Мы идем в закусочную, где подают буррито, неподалеку от кампуса. Пенни больше не упоминает про маму, а я – про Мику. Мы разговариваем о самом разном, например о том, какой период в истории искусства больше всего понравился каждой из нас. Пенни говорит, что хочет заниматься искусствоведением и, возможно, поедет учиться в Париж.

– А ты хотела бы учиться за границей? – спрашивает она.

– Раньше я хотела поехать в Японию. – Слова выпрыгивают изо рта быстрее, чем я успеваю их обдумать.

– А теперь нет?

Это довольно деликатное, но все же любопытство. Примерно так же стоматолог выискивает во рту кариозные полости. Я вспоминаю о документах, отправленных в школы Японии. И наполняюсь тихой и давно знакомой ностальгией, которая немного похожа на тоску по дому.

– Не знаю.

Честность придает моим словам вес.

– Япония – действительно крутая страна с точки зрения современного искусства, – говорит она, и я киваю.

Она права. Об этом я забыла. Интересно, что еще я забыла о Японии.

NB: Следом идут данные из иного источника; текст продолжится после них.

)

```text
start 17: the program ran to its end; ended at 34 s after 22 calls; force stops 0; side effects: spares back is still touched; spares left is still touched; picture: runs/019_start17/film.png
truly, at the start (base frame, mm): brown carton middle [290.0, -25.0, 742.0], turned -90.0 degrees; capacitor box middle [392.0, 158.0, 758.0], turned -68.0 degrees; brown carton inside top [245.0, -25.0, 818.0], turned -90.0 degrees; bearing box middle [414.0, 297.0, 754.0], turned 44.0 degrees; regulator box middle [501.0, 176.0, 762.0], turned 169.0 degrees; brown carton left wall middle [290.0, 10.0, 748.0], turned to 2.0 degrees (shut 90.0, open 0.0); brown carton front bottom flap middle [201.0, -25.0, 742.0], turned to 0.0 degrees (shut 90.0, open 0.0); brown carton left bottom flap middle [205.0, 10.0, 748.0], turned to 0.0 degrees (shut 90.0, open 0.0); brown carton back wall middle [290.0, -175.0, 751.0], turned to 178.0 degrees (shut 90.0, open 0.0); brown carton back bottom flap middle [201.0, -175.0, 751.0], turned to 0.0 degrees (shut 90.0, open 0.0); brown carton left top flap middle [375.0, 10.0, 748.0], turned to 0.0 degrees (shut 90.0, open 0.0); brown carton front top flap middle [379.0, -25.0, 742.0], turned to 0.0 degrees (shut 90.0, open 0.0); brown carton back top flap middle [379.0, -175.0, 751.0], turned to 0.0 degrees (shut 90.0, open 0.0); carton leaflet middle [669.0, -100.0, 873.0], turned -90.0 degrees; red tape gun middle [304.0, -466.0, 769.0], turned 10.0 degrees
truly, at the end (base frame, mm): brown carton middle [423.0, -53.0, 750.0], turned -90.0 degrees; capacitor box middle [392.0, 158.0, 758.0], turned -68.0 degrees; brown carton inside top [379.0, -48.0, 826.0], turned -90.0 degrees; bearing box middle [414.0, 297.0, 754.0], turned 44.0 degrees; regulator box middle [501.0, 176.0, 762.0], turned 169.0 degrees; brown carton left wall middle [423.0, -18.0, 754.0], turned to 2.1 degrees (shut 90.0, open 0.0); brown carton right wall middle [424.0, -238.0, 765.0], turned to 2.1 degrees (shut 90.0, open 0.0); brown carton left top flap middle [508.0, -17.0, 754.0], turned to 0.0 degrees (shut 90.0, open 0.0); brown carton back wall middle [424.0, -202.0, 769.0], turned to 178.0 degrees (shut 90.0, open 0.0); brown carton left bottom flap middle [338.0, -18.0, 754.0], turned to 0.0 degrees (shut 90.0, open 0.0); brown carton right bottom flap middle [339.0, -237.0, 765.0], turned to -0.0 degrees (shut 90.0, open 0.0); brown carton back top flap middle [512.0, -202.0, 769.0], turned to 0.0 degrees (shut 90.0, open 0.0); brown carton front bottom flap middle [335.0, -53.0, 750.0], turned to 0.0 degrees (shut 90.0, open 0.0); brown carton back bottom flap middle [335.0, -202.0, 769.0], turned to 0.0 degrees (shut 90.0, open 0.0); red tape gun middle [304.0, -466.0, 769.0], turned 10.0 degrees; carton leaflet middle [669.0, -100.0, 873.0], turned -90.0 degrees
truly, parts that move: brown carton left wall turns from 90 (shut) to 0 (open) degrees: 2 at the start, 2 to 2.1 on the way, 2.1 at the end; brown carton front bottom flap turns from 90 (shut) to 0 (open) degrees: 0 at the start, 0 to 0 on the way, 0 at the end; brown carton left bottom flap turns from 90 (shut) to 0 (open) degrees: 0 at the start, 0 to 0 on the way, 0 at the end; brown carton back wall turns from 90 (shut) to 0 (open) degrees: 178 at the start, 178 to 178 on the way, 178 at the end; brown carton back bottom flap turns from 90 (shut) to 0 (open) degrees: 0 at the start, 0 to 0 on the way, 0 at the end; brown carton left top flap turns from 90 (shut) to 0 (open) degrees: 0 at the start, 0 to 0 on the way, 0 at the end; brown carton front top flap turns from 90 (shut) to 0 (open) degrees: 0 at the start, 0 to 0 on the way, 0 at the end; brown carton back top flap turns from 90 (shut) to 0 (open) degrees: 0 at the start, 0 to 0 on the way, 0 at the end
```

Вернувшись на кампус, мы обмениваемся номерами.

– Мы должны снова как-нибудь погулять, – говорю я и правда этого хочу.

– Да, – с улыбкой отвечает Пенни. – Надо бы.

Вечером дома я понимаю, что не хочу говорить Мике об этом обеденном перерыве, потому что может показаться, что я жду от нее похвалы за то, что провела с Пенни время. И еще вчера это было бы правдой. А после того, как я на самом деле с ней пообщалась… Это кажется просто смешным.

На следующий день, когда я одна в комнате, достаю мой японский альбом. Тихонько переворачивая страницы, разглядывая фотографии, читая сделанные нами с Микой подписи, я снова испытываю эту странную тоску по дому. И что-то еще. В душе мелькает крошечная искорка желания вновь туда попасть.